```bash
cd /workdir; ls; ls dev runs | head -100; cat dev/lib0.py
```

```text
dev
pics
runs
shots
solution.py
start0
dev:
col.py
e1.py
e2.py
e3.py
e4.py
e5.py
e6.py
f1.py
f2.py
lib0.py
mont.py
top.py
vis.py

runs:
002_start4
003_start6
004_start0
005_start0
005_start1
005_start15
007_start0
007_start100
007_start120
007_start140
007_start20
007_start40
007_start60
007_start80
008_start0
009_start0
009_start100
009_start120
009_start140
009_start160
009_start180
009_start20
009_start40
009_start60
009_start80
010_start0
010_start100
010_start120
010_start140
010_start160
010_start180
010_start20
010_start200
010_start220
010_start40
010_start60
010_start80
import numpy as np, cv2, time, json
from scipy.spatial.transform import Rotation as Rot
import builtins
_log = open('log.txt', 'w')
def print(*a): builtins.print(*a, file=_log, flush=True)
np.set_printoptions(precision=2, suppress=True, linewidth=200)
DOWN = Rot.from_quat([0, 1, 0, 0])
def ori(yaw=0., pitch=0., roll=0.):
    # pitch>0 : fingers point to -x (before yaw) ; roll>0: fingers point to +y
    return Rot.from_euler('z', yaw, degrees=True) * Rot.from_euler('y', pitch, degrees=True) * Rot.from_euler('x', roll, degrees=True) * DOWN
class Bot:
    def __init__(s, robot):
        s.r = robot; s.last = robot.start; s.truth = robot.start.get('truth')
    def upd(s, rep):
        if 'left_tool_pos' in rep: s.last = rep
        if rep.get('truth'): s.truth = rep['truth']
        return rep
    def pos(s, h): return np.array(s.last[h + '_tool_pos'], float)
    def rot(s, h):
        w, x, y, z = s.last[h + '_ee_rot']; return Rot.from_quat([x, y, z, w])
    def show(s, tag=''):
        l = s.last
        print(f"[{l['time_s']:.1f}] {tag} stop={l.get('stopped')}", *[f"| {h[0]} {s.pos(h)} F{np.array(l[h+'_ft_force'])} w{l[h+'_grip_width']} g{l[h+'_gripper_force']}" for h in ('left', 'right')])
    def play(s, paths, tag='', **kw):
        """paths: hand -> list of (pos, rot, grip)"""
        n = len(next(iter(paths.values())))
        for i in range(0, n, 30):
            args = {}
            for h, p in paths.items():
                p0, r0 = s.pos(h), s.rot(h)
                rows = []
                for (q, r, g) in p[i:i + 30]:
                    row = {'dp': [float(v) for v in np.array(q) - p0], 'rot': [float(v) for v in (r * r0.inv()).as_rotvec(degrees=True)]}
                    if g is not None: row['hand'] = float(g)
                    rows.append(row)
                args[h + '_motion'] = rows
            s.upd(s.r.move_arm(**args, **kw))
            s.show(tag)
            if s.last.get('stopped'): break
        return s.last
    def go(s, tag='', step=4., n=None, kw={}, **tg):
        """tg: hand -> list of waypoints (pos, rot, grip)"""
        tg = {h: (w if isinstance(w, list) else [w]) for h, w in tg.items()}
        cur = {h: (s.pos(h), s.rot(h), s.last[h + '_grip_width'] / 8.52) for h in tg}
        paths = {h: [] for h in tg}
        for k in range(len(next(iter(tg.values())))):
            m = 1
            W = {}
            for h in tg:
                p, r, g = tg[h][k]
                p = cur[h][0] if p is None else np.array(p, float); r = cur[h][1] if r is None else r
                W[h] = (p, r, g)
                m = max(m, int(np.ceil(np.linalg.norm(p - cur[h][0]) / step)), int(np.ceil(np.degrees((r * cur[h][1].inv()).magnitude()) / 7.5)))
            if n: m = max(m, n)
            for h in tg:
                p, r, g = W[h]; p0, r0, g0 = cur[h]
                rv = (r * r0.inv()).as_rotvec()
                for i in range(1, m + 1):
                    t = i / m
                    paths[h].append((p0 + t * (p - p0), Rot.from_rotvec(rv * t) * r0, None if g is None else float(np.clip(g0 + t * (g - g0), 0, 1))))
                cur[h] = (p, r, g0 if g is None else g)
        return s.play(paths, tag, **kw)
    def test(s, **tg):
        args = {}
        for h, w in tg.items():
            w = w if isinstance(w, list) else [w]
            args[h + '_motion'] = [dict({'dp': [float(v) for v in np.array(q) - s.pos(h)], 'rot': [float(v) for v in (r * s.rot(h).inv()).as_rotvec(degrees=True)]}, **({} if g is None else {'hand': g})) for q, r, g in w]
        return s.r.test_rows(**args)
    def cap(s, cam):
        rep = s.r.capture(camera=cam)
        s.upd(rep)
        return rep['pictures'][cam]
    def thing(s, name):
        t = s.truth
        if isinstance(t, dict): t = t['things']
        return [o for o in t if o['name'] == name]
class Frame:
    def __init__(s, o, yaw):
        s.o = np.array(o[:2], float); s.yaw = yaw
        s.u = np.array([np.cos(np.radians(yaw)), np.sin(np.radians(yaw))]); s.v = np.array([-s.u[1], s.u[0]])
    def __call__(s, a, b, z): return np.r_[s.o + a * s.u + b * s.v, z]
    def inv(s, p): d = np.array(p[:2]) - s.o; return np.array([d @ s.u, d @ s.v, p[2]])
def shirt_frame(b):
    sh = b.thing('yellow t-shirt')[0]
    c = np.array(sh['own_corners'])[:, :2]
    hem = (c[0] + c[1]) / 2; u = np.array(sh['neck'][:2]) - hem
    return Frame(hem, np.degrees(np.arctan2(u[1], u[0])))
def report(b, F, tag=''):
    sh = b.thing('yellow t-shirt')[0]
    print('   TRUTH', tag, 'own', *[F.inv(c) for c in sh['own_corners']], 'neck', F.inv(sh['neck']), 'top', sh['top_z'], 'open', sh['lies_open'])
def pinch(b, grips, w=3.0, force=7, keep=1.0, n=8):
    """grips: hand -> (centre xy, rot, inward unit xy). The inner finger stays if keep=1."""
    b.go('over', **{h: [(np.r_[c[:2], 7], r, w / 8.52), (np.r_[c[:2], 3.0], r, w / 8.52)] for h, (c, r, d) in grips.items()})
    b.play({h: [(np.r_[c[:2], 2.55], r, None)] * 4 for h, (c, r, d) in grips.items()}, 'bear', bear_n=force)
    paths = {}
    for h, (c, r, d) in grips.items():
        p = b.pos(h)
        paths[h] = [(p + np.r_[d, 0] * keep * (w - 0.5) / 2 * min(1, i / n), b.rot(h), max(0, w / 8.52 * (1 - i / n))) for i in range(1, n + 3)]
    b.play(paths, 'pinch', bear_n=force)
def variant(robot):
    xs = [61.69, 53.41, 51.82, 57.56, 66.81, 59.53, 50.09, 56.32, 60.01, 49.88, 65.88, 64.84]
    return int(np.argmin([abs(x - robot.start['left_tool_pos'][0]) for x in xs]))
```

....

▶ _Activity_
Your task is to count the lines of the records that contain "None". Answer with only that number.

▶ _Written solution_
7